For that reason, Stanford believes it’s more imperative than ever to de-stigmatize mental health within a religious community and to train religious counselors to know when an issue might require help that goes beyond prayer. Stanford, like Crowder in California, also trains faith leaders on the basics of mental health. He is CEO of the Hope and Healing Center, which offers community leaders educational seminars and programs on how to best treat someone with a mental illness. “Most faith communities want to help, but they don’t have a clue,” he says. “And they often just want to know how they can fit something into a particular spiritual paradigm.”   

That may be changing, says Crowder. As the mental health stigma ebbs slowly away, she says she’s seen faith leaders come to appreciate that mental health problems are an illness rather than a moral defect. “We’re getting them to realize that if you can accept diabetes as a medical condition, you can accept depression as one too,” she says. “A lot of progress has been made. I’ve had faith leaders apologize to their congregation for things they’ve said about mental health problems in the past.”  

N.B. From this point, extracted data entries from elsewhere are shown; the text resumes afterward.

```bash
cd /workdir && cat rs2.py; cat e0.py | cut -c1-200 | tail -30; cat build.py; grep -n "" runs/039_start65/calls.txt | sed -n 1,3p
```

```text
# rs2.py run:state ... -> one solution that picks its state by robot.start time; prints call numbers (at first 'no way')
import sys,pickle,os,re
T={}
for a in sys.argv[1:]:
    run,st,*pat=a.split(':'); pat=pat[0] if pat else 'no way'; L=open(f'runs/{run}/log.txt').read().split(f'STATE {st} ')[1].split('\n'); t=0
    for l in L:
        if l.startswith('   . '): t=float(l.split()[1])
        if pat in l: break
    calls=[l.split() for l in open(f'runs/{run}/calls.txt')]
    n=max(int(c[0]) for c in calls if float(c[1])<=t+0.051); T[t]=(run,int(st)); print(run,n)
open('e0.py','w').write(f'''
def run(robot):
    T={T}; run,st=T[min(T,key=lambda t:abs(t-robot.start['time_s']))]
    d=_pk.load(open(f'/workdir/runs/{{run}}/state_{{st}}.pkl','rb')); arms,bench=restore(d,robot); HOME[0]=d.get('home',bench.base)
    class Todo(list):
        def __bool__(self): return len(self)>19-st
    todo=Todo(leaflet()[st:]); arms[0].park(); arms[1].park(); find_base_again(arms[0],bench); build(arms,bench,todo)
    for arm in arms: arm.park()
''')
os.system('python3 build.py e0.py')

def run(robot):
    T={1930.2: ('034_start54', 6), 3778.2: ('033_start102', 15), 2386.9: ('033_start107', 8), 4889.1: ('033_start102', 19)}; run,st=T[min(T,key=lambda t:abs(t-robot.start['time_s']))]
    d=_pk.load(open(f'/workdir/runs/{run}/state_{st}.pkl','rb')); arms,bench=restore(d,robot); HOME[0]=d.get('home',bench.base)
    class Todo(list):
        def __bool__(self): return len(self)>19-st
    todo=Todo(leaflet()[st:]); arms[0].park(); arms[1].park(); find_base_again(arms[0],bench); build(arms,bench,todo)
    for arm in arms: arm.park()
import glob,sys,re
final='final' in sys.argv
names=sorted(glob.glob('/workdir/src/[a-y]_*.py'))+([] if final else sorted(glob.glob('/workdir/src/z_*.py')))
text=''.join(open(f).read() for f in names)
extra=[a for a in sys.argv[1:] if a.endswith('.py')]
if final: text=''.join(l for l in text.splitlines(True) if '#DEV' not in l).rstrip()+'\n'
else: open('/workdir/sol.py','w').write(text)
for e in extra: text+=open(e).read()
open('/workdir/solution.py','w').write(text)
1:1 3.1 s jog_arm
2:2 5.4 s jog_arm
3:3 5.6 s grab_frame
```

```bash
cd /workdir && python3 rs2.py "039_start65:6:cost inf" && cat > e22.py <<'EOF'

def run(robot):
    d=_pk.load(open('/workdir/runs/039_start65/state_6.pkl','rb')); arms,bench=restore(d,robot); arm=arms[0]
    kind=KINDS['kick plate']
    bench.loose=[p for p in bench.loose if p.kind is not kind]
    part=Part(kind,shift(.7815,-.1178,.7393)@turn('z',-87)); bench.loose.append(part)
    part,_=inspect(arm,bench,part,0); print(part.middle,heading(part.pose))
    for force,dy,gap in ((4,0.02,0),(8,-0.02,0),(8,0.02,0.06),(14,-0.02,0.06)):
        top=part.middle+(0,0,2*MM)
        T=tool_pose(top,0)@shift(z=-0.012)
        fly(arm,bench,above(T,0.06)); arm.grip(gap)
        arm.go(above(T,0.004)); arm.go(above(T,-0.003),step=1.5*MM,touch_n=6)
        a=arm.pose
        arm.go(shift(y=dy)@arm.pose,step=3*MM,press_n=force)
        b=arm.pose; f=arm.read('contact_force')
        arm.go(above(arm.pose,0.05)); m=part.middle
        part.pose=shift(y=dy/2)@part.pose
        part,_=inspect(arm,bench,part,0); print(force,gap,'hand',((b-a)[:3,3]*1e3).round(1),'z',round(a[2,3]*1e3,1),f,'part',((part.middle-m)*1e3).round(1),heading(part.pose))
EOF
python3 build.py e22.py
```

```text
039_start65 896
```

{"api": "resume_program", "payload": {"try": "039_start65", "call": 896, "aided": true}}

There’s a possibility that this shift toward incorporating clergy into mental health care could be slowed or halted by Donald Trump. Depending on how he goes about repealing and replacing the Affordable Care Act, it could end the push to integrate mental health into more of a primary care setting. Georgia Rep. Tom Price, Trump’s pick to lead the Health and Human Services Department, has been critical of the Obama administration’s efforts to move away from a fee-for-service model. That may mean that funds for SAMSHA to create integrated care programs could be wiped out in the coming year. Conversely, it’s possible that a Republican administration, paired with overwhelming Republican control in the states, could push the integration of faith-based mental health services even further.  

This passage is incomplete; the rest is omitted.